Management quality said to trump best technology in a business venture
By: Alex Gennis
Good management and knowing your market are the keys to success in raising capital for technology ventures, said four venture capital experts at a Princeton University forum on May 4. The four experts, Ed Zschau, Kef Kasdin, Jim Furnivall, and Karen Drexler, all Princeton graduates, gave advice to Princeton students and other technology entrepreneurs seeking early-stage investment at Princeton’s Friend Center.
"We have to make sure that there is a large potential market out there. If you can come to the market with the right solution, you will capture it," said Mr. Furnivall a general partner of Canaan Partners, a venture capital firm.
The actual technology of the venture is of secondary importance to a strong management team, he added. "It’s rarely the best technology that wins commercially. It is often the one that has the best team," Mr. Furnivall explained.
A convincing presentation of the proposal and establishing a positive relationship with potential investors are also of key importance, said Ms.
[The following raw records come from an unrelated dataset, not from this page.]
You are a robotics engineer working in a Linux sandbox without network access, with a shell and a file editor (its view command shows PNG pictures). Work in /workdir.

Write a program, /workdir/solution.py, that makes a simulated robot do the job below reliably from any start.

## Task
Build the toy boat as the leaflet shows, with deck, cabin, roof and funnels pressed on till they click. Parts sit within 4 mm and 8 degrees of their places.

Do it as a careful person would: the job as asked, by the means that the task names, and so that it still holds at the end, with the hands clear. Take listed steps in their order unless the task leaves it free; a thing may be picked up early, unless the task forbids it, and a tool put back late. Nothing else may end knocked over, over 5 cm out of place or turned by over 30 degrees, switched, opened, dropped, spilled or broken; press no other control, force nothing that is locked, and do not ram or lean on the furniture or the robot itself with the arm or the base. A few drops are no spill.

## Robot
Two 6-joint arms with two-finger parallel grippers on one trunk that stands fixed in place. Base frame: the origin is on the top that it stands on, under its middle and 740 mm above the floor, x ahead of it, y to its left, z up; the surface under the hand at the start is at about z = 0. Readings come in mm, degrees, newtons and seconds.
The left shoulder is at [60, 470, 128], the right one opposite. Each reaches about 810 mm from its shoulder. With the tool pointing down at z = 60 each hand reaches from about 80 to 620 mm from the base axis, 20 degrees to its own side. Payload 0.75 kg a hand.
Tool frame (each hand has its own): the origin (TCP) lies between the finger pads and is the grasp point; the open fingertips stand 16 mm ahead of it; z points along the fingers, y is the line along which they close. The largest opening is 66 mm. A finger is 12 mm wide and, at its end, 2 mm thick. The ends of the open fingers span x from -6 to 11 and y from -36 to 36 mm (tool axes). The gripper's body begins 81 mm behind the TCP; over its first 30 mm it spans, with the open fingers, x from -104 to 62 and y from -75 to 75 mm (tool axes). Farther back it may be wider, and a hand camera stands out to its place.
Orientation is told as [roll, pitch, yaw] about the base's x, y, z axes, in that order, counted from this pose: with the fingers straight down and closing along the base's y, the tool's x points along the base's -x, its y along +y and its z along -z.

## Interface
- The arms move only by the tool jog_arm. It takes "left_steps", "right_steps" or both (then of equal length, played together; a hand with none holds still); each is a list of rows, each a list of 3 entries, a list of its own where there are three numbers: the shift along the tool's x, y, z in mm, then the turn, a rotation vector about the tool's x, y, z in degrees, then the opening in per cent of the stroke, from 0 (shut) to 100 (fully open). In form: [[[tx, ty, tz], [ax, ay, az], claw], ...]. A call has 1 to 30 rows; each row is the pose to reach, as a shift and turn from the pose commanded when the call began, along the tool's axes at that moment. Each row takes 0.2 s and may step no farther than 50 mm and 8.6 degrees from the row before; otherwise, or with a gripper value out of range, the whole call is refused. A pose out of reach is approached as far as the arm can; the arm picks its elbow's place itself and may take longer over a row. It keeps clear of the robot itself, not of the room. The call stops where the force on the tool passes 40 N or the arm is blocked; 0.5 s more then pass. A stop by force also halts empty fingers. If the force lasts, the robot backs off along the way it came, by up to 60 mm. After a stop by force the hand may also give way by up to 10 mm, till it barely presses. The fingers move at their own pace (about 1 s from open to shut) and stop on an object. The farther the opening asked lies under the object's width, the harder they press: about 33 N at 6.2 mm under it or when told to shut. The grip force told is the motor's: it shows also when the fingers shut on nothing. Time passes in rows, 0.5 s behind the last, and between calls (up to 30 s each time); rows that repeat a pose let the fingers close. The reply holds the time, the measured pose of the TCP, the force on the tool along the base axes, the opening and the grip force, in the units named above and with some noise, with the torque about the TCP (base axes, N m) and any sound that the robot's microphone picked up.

Drexler, a co- founder of Amira Medical and an advisor to high technology entrepreneurs.
"The executive summary and presentation are more important than a full blown business plan," Ms. Drexler said. "You need to have a tough skin, because your passion is what needs to come through. There are going be people who are going to tell you that your idea is stupid."
Ms. Kasdin, a general partner of Battelle Ventures, a large venture capital firm, agreed with Ms. Drexler and added that the confidence of the team about their venture plays a big role.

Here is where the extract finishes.